ボクは、この映画がきっかけで、以後、気仙沼で日本の映画を作ることになったのだ。
だから作品の良しあしは別にして、ボクにとってこの映画はとても貴重なものだ。
基博さんもこの映画には随分と心血を注いだに違いない。自分の持ってる映画館で掛けようとしたこともあった。
でも、もうそれも果たせない。
数か月前、彼は映画館を手放したらしい。
それが経営不振からのものなのか、体の不調から来るものなのかはわからないが、おそらく後者が原因のことだろう。

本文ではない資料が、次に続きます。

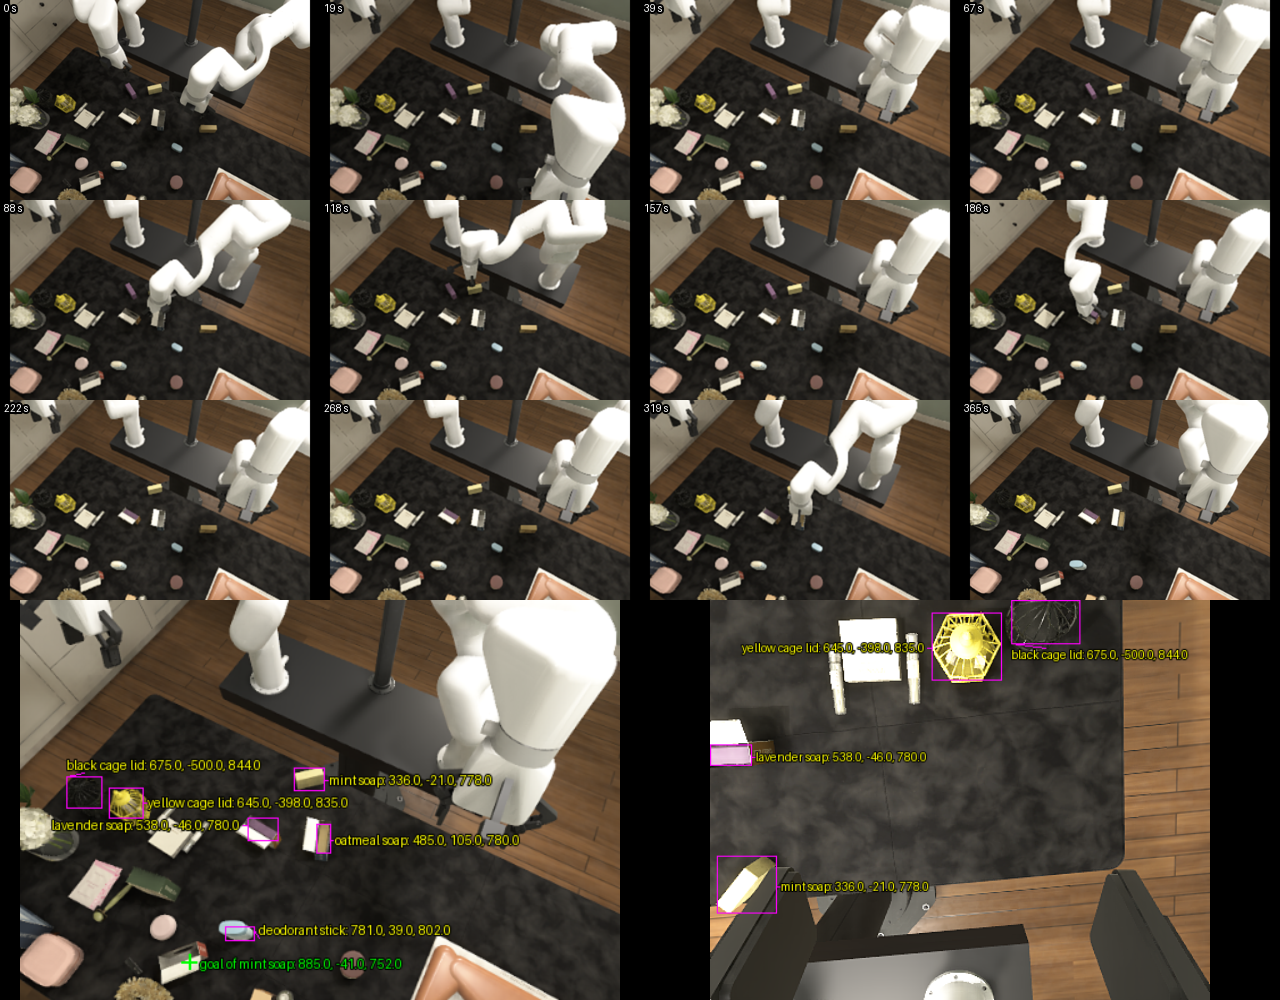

数か月前にある企画を思い立ち、基博さんに電話したのだが、
「これからは××に話をしてくれませんか」
と、会社の若い人に振られてしまった。
とても、何かを始めるような状態ではなかったんだろう。
「入院してたんですよ」
とも言っていたので、ボクはてっきり糖尿病の数値が高くなったからだとばかり思っていたのだが…。
何とも、残念だ。
いや、本当に、残念でならない。
仕事を一緒には出来ないまでも、あと一度ぐらい、会って話したかった。
思えは基博さんと飲んだのも数えるほどで、一、二度のことだった。いつも事務所で会っていた。
会って、説得しなくちゃならないことがあったからだ。
でも、いつも決まって、その難題はあっと言う間に解決してしまう。
「いや、それは、あとは役者のスケジュールの問題だけですから」
それだけだった。
ボクがほっと胸をなでおろしていると、基博さんの独壇場が始まる。
二時間、三時間はざらだ。
昼過ぎに事務所を訪ねて、夕方までなんてこともしょっちゅうだった。
基博さんは、いつも決まって、夢を語った。
ニューヨークとパリに映画館を作るんだと言っていた。実際、基博さんはニューヨークやパリに行き、古い映画館を手に入れる交渉もしていたらしい。
いやはや。すさまじいエネルギーの人だった。
基博さんが亡くなったのは、三月二十三日らしい。
今日が告別式とのこと。
基博さんが眠る街からは500キロも離れているが、「お疲れさん」の言葉は届くだろうか?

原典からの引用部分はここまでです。